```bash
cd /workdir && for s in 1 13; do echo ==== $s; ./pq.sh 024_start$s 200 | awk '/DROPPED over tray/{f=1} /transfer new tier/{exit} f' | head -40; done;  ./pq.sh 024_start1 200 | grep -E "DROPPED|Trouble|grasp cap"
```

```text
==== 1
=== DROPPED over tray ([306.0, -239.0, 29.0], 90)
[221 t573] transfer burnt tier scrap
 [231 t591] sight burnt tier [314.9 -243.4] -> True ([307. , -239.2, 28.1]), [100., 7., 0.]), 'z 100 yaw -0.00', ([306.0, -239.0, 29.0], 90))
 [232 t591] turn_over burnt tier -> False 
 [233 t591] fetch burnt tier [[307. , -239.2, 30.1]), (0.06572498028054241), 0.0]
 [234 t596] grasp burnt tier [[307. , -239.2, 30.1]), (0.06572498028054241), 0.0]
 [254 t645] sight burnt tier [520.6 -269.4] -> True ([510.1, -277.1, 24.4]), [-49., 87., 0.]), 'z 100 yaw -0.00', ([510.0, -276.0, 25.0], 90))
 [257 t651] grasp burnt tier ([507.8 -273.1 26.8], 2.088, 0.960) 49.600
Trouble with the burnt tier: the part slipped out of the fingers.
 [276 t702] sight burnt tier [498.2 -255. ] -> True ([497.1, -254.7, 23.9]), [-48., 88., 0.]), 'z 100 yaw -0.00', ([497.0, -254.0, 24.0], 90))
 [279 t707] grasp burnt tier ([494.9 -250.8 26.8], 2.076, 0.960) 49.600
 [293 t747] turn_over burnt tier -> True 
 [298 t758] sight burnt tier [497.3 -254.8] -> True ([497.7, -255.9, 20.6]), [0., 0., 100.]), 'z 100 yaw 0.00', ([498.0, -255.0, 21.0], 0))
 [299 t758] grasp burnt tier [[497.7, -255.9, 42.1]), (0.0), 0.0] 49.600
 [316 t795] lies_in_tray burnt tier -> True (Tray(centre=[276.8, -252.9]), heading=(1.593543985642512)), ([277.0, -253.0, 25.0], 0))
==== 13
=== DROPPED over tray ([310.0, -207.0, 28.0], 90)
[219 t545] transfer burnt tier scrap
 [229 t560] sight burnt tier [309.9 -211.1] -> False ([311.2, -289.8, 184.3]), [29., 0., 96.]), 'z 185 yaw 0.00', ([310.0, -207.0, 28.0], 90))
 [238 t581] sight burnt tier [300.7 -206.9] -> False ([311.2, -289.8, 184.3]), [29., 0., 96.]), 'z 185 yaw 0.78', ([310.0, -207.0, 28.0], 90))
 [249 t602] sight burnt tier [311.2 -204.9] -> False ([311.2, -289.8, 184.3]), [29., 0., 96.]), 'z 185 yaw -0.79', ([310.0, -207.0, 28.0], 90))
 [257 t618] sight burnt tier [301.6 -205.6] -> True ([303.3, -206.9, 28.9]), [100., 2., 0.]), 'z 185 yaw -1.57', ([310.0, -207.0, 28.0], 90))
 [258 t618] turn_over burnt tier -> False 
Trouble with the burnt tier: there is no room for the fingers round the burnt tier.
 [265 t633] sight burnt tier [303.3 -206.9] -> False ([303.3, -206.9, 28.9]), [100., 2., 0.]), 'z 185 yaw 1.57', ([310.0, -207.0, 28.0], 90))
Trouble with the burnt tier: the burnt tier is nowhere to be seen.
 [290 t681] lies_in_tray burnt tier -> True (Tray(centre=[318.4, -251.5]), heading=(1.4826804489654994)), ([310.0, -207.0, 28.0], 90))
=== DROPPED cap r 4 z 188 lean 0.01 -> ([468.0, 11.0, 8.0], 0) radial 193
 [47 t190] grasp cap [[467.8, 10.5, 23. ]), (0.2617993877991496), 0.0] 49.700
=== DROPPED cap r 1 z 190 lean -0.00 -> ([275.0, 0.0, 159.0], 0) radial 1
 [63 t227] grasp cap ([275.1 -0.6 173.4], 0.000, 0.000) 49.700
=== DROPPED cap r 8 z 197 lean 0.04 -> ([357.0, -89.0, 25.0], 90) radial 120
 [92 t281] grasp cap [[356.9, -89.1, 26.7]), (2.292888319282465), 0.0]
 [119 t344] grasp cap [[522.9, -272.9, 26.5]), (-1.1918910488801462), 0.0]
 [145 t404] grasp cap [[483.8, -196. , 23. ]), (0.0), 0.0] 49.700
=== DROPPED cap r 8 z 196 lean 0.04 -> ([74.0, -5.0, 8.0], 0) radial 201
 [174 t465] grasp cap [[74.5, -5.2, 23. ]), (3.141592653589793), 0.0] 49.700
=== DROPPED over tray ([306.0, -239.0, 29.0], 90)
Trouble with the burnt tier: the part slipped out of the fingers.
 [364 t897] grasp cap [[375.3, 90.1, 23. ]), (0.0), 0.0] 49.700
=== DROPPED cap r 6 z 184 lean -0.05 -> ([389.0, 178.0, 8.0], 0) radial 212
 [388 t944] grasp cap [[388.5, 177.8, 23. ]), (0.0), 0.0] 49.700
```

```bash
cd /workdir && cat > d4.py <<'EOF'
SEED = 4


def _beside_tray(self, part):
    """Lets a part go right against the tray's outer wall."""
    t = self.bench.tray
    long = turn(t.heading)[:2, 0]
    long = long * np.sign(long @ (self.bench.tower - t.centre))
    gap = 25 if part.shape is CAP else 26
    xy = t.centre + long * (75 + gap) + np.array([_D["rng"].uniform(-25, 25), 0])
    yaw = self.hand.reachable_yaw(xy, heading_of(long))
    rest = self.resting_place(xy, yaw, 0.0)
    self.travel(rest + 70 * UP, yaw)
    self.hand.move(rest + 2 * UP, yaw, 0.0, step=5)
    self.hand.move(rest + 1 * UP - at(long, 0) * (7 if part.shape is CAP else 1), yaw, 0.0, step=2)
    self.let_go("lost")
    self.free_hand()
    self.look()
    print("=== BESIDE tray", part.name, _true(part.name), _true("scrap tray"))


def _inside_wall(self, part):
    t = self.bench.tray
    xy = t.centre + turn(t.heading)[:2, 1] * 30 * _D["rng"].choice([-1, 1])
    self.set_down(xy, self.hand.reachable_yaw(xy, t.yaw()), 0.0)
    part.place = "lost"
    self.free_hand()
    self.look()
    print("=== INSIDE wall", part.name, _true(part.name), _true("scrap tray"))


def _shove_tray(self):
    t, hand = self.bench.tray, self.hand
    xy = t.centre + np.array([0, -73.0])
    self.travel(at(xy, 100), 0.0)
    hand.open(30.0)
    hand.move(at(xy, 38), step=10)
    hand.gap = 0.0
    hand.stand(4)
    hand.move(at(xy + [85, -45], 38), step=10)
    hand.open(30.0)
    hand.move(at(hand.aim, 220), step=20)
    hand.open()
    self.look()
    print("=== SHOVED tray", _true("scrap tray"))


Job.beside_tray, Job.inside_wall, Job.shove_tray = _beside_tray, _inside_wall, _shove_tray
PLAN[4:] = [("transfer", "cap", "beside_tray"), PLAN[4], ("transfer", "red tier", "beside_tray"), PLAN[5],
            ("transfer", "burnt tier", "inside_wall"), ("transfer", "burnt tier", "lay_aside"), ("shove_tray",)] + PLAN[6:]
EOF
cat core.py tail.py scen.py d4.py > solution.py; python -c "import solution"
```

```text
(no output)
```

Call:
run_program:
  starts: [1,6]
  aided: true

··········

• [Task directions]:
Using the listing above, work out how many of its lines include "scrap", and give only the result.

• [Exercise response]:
5